The reason you can't see it from Times Square usually is because it's behind this billboard.
While I was sipping my champagne and listening to his spiel about the over a million people who come to Times Square every New Years Eve from all over the world, it almost made me consider doing it for the first time. I thought about how I'd made it to the inauguration in 2008 which, really, involved just as much waiting around in huge crowds in the bitter crowd for hours on end, so why not this? However, then we actually made it up to the roof. It was about 40 degrees (according to Wikipedia the average temperature in NYC on New Years Eve since 1907 has been 33 degrees...and the coldest was in 1917 when it was 1 degree) and we were outside for maybe twenty minutes taking pictures, and I was pretty uncomfortable. Granted, we were on a windy rooftop and I wasn't wearing any heavy winter gear, but still.
Here's me with the ball. You can also note my new hair cut, albeit mostly obscured by hat.

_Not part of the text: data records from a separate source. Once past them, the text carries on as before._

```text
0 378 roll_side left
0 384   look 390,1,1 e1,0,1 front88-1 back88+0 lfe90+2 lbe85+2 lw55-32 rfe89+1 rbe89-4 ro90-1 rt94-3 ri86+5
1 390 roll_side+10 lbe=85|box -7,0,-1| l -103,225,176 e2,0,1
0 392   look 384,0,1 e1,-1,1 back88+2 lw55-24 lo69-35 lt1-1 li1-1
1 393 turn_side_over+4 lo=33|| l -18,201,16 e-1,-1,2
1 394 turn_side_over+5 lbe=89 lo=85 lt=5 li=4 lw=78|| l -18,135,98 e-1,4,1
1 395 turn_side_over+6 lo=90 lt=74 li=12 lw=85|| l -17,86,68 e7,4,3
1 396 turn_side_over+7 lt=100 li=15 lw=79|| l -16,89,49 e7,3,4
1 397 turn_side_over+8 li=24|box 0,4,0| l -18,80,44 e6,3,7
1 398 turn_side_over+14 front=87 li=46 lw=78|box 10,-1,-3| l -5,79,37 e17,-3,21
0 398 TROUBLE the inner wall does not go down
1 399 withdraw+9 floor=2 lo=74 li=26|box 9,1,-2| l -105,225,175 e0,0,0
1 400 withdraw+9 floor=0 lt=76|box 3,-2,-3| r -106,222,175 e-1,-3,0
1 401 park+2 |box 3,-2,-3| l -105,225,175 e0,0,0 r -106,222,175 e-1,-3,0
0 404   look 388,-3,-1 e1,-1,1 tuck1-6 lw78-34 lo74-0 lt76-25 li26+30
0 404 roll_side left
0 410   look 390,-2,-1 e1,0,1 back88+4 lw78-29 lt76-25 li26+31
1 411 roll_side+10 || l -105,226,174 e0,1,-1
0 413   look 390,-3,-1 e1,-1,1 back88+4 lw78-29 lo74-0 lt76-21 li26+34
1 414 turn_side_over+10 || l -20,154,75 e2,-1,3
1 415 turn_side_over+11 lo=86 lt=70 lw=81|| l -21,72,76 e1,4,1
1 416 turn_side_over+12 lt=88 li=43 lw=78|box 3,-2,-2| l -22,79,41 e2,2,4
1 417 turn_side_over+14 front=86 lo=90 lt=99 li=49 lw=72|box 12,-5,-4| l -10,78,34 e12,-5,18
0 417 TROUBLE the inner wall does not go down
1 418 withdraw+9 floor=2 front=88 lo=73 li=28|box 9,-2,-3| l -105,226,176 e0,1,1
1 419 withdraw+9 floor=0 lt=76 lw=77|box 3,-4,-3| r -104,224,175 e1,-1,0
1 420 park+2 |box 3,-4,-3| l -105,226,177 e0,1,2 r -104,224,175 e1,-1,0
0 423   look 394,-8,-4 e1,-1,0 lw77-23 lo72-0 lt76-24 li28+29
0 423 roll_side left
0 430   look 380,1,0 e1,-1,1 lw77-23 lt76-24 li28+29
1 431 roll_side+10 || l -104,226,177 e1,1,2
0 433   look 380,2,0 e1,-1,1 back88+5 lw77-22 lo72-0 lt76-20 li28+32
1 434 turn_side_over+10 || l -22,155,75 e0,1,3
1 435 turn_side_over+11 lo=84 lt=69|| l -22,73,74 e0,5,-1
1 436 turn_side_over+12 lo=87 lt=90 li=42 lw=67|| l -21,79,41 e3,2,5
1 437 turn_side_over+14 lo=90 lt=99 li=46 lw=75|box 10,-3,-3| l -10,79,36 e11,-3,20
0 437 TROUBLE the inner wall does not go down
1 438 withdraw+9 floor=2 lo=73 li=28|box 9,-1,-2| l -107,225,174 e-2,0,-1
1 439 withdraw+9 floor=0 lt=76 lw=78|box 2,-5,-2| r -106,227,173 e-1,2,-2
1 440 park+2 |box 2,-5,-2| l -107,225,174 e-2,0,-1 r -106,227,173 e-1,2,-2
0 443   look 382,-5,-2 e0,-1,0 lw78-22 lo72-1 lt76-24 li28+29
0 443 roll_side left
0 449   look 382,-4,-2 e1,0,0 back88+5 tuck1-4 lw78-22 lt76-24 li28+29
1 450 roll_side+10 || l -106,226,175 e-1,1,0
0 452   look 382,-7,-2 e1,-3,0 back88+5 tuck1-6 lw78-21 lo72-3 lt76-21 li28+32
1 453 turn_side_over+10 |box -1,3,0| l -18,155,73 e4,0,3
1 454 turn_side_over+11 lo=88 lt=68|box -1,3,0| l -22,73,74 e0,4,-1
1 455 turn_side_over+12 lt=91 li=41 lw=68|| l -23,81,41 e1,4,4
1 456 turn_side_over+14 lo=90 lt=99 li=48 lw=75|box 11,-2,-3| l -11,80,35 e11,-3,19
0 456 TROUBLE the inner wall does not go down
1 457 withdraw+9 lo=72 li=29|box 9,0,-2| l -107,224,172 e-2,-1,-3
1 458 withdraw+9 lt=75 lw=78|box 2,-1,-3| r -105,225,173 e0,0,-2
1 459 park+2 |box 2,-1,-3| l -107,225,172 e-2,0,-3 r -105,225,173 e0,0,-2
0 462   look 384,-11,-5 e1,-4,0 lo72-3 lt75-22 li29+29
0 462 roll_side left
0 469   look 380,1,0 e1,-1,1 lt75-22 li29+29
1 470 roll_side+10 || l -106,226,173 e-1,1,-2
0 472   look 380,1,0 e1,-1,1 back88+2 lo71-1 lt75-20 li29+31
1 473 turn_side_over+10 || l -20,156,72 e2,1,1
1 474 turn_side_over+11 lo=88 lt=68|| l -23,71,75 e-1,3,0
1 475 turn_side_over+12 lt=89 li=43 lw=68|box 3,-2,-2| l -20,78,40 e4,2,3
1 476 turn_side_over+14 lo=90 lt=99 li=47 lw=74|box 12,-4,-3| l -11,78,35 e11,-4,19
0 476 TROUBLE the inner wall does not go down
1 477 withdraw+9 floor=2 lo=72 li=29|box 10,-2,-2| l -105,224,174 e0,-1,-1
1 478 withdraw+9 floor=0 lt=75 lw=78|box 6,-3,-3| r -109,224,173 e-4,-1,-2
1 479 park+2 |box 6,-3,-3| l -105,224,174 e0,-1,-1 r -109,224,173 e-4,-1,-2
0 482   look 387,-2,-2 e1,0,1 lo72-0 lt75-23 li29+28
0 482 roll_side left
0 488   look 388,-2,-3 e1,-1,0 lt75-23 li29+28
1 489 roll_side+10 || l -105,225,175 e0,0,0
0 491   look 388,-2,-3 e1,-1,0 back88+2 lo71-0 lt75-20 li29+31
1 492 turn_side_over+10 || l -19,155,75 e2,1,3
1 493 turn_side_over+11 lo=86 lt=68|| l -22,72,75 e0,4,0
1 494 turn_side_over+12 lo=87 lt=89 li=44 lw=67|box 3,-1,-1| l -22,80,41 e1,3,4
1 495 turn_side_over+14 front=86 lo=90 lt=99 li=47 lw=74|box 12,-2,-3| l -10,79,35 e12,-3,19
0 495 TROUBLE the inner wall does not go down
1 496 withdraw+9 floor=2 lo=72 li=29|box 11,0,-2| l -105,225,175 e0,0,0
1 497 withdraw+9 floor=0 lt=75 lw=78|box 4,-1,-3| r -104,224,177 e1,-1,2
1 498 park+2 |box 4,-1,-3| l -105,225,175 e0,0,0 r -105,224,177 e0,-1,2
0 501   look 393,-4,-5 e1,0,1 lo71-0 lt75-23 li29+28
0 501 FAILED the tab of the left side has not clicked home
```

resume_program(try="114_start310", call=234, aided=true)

I don't know where I'll be for New Years Eve, but I do know it will probably be inside somewhere. But for now, I'm looking forward to seeing what the rest of the year has in store, as so far 2013 has been a pretty good one.

One final shot. 




Monday, November 4, 2013

The people like warm weather

Sam suggested going to Central Park this weekend because it was unseasonably warm and because I needed a break from writing. I realized on our way over that it was exactly a year ago that we took our engagement photos in Central Park. I mostly remember because it was the first weekend in November and should have been the marathon weekend, if it wasn't canceled due to Sandy. Also, interestingly, as I recall freezing in my cute-but-not-entirely-weather-appropriate mustard colored dress, this weekend marked little resemblance to that particular November weekend as it was in the high 60s.

Fall color. If you squint, and don't notice all the people, it almost looks like nature. 
This year, enjoying the park on a beautiful day (well up until it rained) made me realize how lucky we were in our choice of times last year. The advantage of going to the park when we did (super early. on a nearly freezing November day. directly after a debilitating city-wide natural disaster), is that we had the park nearly to ourselves. The thing I most notice when I look at our engagement photos is that it looks like we're alone in the park, which even on the best of days is hardly ever the case. To illustrate this point, I took a couple of shots around Bethesda Fountain, where we'd met our photographer last year. At 3 PM on a beautiful, warm November day, it was something of a different story.


2014.

2013.




 Despite the hardship of throngs of people (including us) we saw a number of photographers and couples  trying to capture their enduring love on film. I think we saw at least two brides and one engagement shoot just within the tunnel and area directly around the fountain. It's also worth noting that there was a camera man accompanying a sizable group of people dressed like Batman. We're talking maybe 20 to 25 Batmans (Batmen?). They seemed to be having an easier time than the engaged couples, as even the most self-involved tourist knows to steer clear of a fleet of caped avengers.
One of Sam's photos. He generally has the better eye.
This is why we need a professional photographer. 
Luckily, this year the marathon was able to go on as usual. A friend of mine was running in it and managed to get under four hours. I can't imagine running for four hours straight, but I know that even if I somehow managed that, that I would be close to completely 26.2 miles at the end of it.

Marathon runners rounding 5th Ave below the park (so about 24 miles in). 
So while I didn't accomplish any major life goals (not that running a marathon is even remotely on my list of life goals), it was overall a pretty good weekend. Hope it was equally warm, and perhaps less crowded where you were, readers.